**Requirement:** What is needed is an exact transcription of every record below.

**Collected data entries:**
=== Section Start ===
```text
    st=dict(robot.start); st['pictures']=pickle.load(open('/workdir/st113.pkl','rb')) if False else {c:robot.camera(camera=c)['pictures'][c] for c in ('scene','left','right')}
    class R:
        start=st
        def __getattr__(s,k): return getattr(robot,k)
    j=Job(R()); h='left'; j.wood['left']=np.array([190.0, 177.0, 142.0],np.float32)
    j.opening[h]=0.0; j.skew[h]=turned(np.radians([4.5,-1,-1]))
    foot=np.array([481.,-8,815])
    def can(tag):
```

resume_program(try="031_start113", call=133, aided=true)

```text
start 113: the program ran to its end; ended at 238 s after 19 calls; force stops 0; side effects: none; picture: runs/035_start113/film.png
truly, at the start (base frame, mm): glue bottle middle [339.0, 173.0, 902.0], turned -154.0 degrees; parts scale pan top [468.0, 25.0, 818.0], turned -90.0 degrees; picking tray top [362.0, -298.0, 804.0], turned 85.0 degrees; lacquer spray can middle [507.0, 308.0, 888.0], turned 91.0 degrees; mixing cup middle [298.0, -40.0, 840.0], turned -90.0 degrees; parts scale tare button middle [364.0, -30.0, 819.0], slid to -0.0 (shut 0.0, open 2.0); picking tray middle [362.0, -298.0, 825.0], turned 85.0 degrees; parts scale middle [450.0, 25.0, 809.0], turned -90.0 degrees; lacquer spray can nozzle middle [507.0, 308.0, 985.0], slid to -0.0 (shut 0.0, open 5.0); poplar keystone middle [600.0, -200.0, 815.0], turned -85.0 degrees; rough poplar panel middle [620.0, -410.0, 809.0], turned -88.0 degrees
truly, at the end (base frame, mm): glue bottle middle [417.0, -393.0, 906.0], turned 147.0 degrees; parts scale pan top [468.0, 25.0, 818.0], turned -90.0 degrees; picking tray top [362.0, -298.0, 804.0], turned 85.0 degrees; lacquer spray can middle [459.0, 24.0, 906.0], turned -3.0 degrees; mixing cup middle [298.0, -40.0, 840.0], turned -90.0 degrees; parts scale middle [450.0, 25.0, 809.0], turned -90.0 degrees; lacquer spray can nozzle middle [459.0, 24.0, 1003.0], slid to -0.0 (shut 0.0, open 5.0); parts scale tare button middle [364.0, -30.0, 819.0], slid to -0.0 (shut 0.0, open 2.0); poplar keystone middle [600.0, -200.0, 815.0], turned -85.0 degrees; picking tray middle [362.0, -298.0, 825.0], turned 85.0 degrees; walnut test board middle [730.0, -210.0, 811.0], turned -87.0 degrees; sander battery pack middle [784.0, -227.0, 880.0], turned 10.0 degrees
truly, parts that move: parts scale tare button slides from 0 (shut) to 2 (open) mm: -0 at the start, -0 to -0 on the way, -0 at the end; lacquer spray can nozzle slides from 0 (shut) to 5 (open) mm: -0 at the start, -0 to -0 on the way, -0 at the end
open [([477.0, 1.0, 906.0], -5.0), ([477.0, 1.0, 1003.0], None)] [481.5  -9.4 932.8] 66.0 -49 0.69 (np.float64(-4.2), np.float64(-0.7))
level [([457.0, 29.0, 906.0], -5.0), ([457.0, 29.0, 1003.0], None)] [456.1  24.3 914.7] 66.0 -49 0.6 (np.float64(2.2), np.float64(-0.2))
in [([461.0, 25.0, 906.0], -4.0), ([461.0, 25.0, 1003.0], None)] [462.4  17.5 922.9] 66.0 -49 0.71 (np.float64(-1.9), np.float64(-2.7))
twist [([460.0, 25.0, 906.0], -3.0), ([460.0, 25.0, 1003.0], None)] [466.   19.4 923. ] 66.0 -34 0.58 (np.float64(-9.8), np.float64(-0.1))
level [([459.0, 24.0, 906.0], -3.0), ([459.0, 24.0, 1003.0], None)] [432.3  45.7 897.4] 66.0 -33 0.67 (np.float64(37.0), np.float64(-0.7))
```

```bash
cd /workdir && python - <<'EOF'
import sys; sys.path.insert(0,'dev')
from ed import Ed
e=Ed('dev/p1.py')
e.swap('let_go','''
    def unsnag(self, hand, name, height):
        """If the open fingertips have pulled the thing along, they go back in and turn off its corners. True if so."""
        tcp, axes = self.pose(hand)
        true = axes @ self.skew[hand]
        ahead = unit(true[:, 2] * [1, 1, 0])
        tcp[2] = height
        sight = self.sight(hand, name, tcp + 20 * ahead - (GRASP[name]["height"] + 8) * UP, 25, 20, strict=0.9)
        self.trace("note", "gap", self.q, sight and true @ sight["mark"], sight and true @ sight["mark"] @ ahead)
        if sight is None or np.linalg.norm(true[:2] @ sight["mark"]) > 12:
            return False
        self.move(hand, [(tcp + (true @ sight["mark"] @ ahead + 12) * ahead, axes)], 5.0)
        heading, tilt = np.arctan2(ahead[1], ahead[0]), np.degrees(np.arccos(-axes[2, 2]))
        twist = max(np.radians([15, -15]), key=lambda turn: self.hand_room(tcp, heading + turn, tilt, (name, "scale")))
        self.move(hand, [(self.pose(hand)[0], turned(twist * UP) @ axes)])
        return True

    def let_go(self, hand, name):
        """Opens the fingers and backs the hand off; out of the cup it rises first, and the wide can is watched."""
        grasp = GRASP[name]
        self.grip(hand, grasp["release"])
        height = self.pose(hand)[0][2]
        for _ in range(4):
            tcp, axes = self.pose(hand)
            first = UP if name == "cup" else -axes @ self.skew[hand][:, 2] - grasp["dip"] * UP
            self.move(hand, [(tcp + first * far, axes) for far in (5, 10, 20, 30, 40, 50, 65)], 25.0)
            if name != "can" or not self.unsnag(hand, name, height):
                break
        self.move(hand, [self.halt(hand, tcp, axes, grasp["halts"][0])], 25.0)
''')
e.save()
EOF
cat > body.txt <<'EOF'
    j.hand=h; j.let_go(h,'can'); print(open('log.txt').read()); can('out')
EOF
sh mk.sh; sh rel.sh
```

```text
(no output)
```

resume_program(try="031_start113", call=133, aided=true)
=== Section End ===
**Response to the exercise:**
```text
    st=dict(robot.start); st['pictures']=pickle.load(open('/workdir/st113.pkl','rb')) if False else {c:robot.camera(camera=c)['pictures'][c] for c in ('scene','left','right')}
    class R:
        start=st
        def __getattr__(s,k): return getattr(robot,k)
    j=Job(R()); h='left'; j.wood['left']=np.array([190.0, 177.0, 142.0],np.float32)
    j.opening[h]=0.0; j.skew[h]=turned(np.radians([4.5,-1,-1]))
    foot=np.array([481.,-8,815])
    def can(tag):
```

resume_program(try="031_start113", call=133, aided=true)

```text
start 113: the program ran to its end; ended at 238 s after 19 calls; force stops 0; side effects: none; picture: runs/035_start113/film.png
truly, at the start (base frame, mm): glue bottle middle [339.0, 173.0, 902.0], turned -154.0 degrees; parts scale pan top [468.0, 25.0, 818.0], turned -90.0 degrees; picking tray top [362.0, -298.0, 804.0], turned 85.0 degrees; lacquer spray can middle [507.0, 308.0, 888.0], turned 91.0 degrees; mixing cup middle [298.0, -40.0, 840.0], turned -90.0 degrees; parts scale tare button middle [364.0, -30.0, 819.0], slid to -0.0 (shut 0.0, open 2.0); picking tray middle [362.0, -298.0, 825.0], turned 85.0 degrees; parts scale middle [450.0, 25.0, 809.0], turned -90.0 degrees; lacquer spray can nozzle middle [507.0, 308.0, 985.0], slid to -0.0 (shut 0.0, open 5.0); poplar keystone middle [600.0, -200.0, 815.0], turned -85.0 degrees; rough poplar panel middle [620.0, -410.0, 809.0], turned -88.0 degrees
truly, at the end (base frame, mm): glue bottle middle [417.0, -393.0, 906.0], turned 147.0 degrees; parts scale pan top [468.0, 25.0, 818.0], turned -90.0 degrees; picking tray top [362.0, -298.0, 804.0], turned 85.0 degrees; lacquer spray can middle [459.0, 24.0, 906.0], turned -3.0 degrees; mixing cup middle [298.0, -40.0, 840.0], turned -90.0 degrees; parts scale middle [450.0, 25.0, 809.0], turned -90.0 degrees; lacquer spray can nozzle middle [459.0, 24.0, 1003.0], slid to -0.0 (shut 0.0, open 5.0); parts scale tare button middle [364.0, -30.0, 819.0], slid to -0.0 (shut 0.0, open 2.0); poplar keystone middle [600.0, -200.0, 815.0], turned -85.0 degrees; picking tray middle [362.0, -298.0, 825.0], turned 85.0 degrees; walnut test board middle [730.0, -210.0, 811.0], turned -87.0 degrees; sander battery pack middle [784.0, -227.0, 880.0], turned 10.0 degrees
truly, parts that move: parts scale tare button slides from 0 (shut) to 2 (open) mm: -0 at the start, -0 to -0 on the way, -0 at the end; lacquer spray can nozzle slides from 0 (shut) to 5 (open) mm: -0 at the start, -0 to -0 on the way, -0 at the end
open [([477.0, 1.0, 906.0], -5.0), ([477.0, 1.0, 1003.0], None)] [481.5  -9.4 932.8] 66.0 -49 0.69 (np.float64(-4.2), np.float64(-0.7))
level [([457.0, 29.0, 906.0], -5.0), ([457.0, 29.0, 1003.0], None)] [456.1  24.3 914.7] 66.0 -49 0.6 (np.float64(2.2), np.float64(-0.2))
in [([461.0, 25.0, 906.0], -4.0), ([461.0, 25.0, 1003.0], None)] [462.4  17.5 922.9] 66.0 -49 0.71 (np.float64(-1.9), np.float64(-2.7))
twist [([460.0, 25.0, 906.0], -3.0), ([460.0, 25.0, 1003.0], None)] [466.   19.4 923. ] 66.0 -34 0.58 (np.float64(-9.8), np.float64(-0.1))
level [([459.0, 24.0, 906.0], -3.0), ([459.0, 24.0, 1003.0], None)] [432.3  45.7 897.4] 66.0 -33 0.67 (np.float64(37.0), np.float64(-0.7))
```

```bash
cd /workdir && python - <<'EOF'
import sys; sys.path.insert(0,'dev')
from ed import Ed
e=Ed('dev/p1.py')
e.swap('let_go','''
    def unsnag(self, hand, name, height):
        """If the open fingertips have pulled the thing along, they go back in and turn off its corners. True if so."""
        tcp, axes = self.pose(hand)
        true = axes @ self.skew[hand]
        ahead = unit(true[:, 2] * [1, 1, 0])
        tcp[2] = height
        sight = self.sight(hand, name, tcp + 20 * ahead - (GRASP[name]["height"] + 8) * UP, 25, 20, strict=0.9)
        self.trace("note", "gap", self.q, sight and true @ sight["mark"], sight and true @ sight["mark"] @ ahead)
        if sight is None or np.linalg.norm(true[:2] @ sight["mark"]) > 12:
            return False
        self.move(hand, [(tcp + (true @ sight["mark"] @ ahead + 12) * ahead, axes)], 5.0)
        heading, tilt = np.arctan2(ahead[1], ahead[0]), np.degrees(np.arccos(-axes[2, 2]))
        twist = max(np.radians([15, -15]), key=lambda turn: self.hand_room(tcp, heading + turn, tilt, (name, "scale")))
        self.move(hand, [(self.pose(hand)[0], turned(twist * UP) @ axes)])
        return True

    def let_go(self, hand, name):
        """Opens the fingers and backs the hand off; out of the cup it rises first, and the wide can is watched."""
        grasp = GRASP[name]
        self.grip(hand, grasp["release"])
        height = self.pose(hand)[0][2]
        for _ in range(4):
            tcp, axes = self.pose(hand)
            first = UP if name == "cup" else -axes @ self.skew[hand][:, 2] - grasp["dip"] * UP
            self.move(hand, [(tcp + first * far, axes) for far in (5, 10, 20, 30, 40, 50, 65)], 25.0)
            if name != "can" or not self.unsnag(hand, name, height):
                break
        self.move(hand, [self.halt(hand, tcp, axes, grasp["halts"][0])], 25.0)
''')
e.save()
EOF
cat > body.txt <<'EOF'
    j.hand=h; j.let_go(h,'can'); print(open('log.txt').read()); can('out')
EOF
sh mk.sh; sh rel.sh
```

```text
(no output)
```

resume_program(try="031_start113", call=133, aided=true)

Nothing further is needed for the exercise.